Cuma günleri temizliğe gelen Esma'mıza rica ettim. 2 erkek annesi olarak traş bile elinden gelen Esma'mız , İdil arka bahçeye oynamaya gittiğinde saçımı kazıdı.
Bir yandan da "Senin yüzünden kuzum bana küsüyor, yine annemi kelleştirmişsin diye bana fırça atıyor" dedi.
Akşam yemeğe çağırdığımız kuzu yemeği babası ile mutfakta yedi, yanıma gelmedi. Ben yanına gittiğimde gözler yaşlıydı ve hiç yüzüme bakmıyordu. Kucağıma aldım, belki yarım saat daha yüzüme bakmadan ağladı.
"Ben senin saçlı halini daha çok beğeniyorum" diye ağladı. "Bende saçlı halimi seviyorum ama ne yapalım? Gene uzayacak, hep uzuyor ya" dedim.
Sonra "Seni üzmek istemezdim ama ne zaman iyileşeceksin?" diye sordu.
Bir anne olarak en zorlandığım şey.
Yalan söylemeden büyütüyorum, önce hayır diyorsam sonra asla evet demiyorum ve söz verdiğim şeyi muhakkak yapıyorum ama bu soruya verilecek bir cevabım yok...
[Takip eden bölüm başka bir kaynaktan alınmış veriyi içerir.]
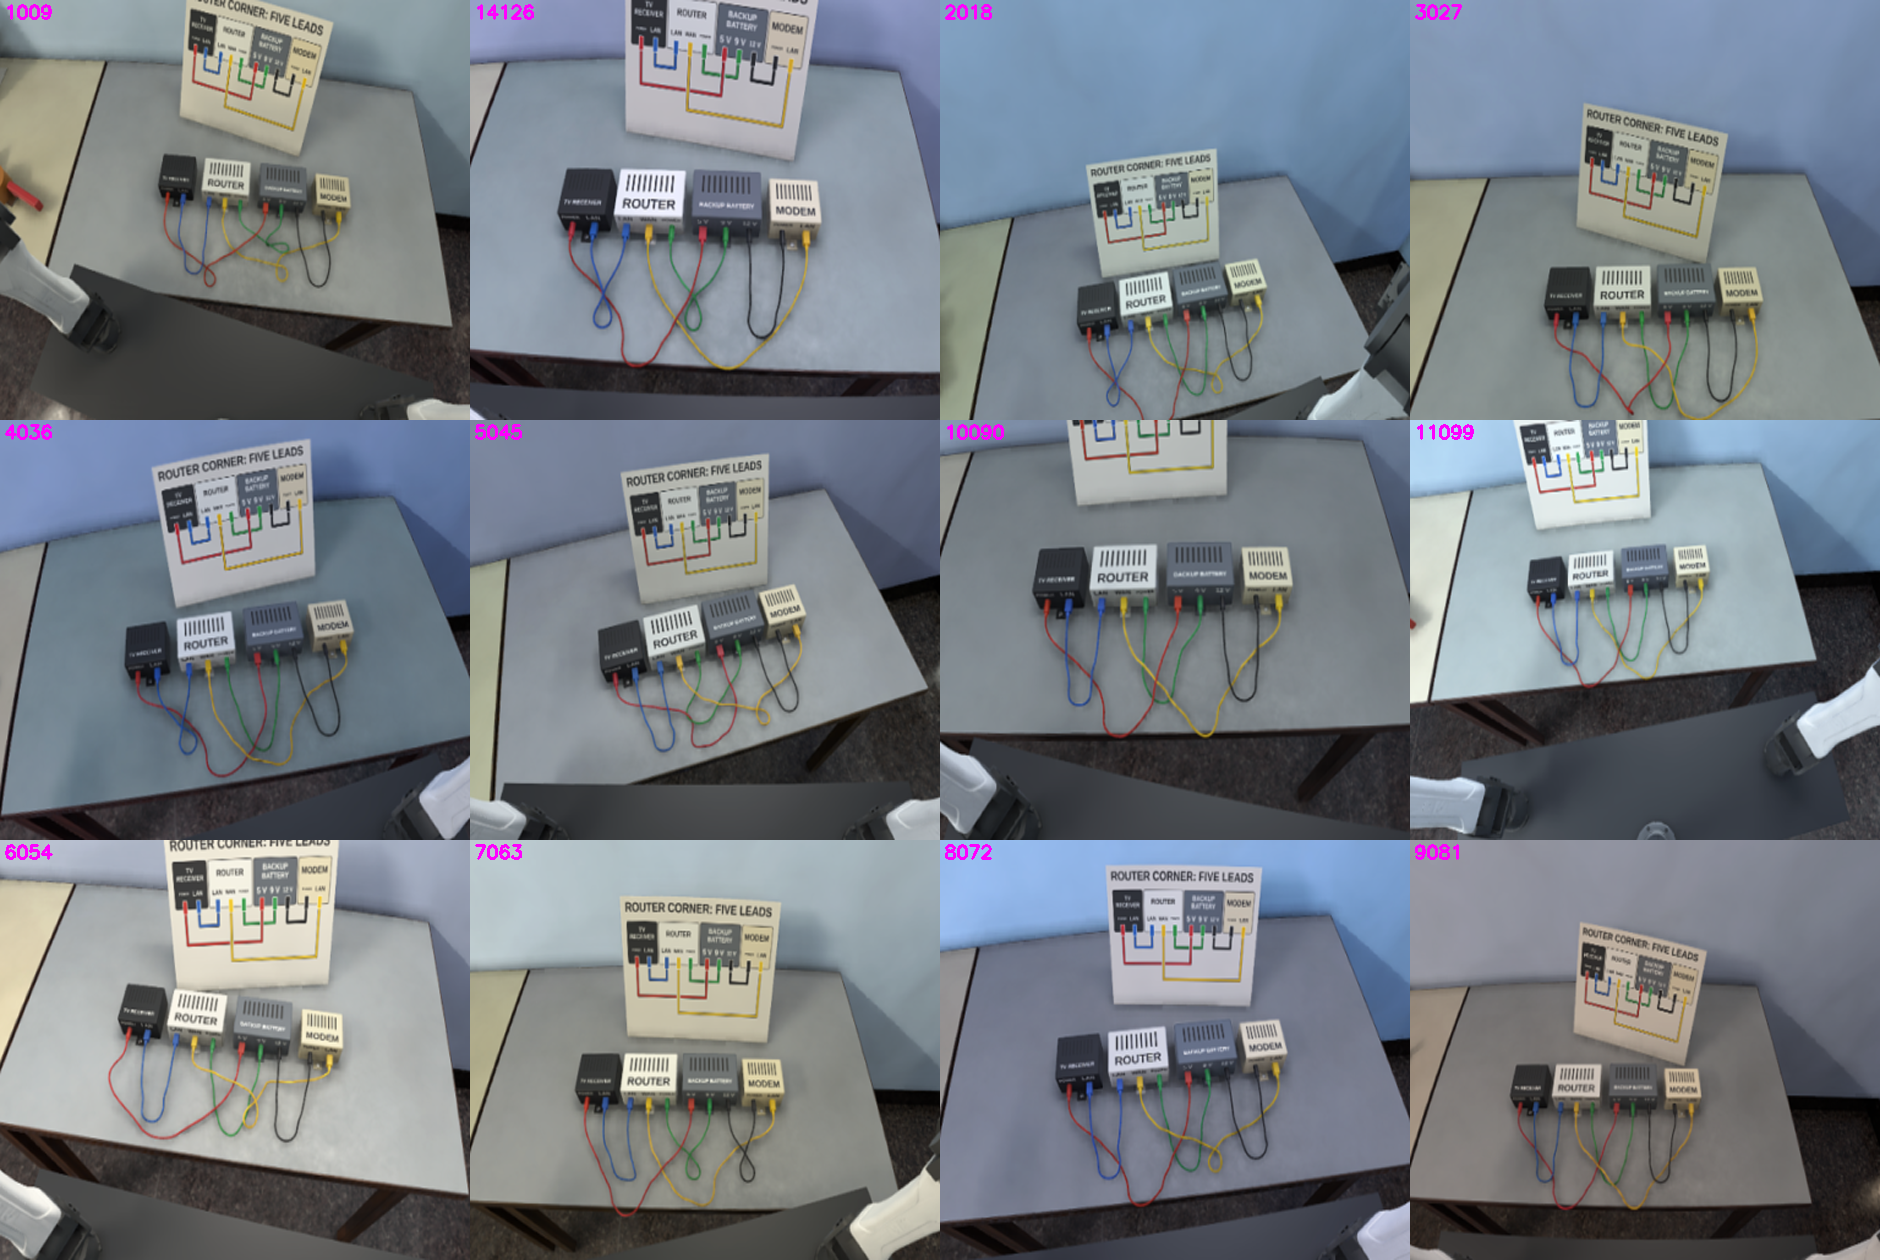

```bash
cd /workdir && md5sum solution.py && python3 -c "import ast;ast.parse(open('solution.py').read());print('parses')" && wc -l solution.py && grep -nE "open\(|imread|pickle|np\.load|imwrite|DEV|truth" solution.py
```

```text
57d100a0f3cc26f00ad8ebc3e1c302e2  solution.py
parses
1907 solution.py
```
Allah bilir deyip Allah'ı insanlara hastalık ya da kötü şeyler veren olarak sevmemesini istemiyorum. O yüzden cevabı benimde bilmediğimi, elbet iyileşeceğimi ama zamanını kimsenin bilmediğini söylüyorum.
Bugünde canım Derviş'im gidip kafasını kazıttı. Annem "Oğlum sen niye kırptırdın saçını?" diye sorunca
"Avradıma hep destek, tam destek" demez mi? Akşam sokaktan toplanan İdoş ise bu sefer ağlamadı ve bizimle resim çektirdi.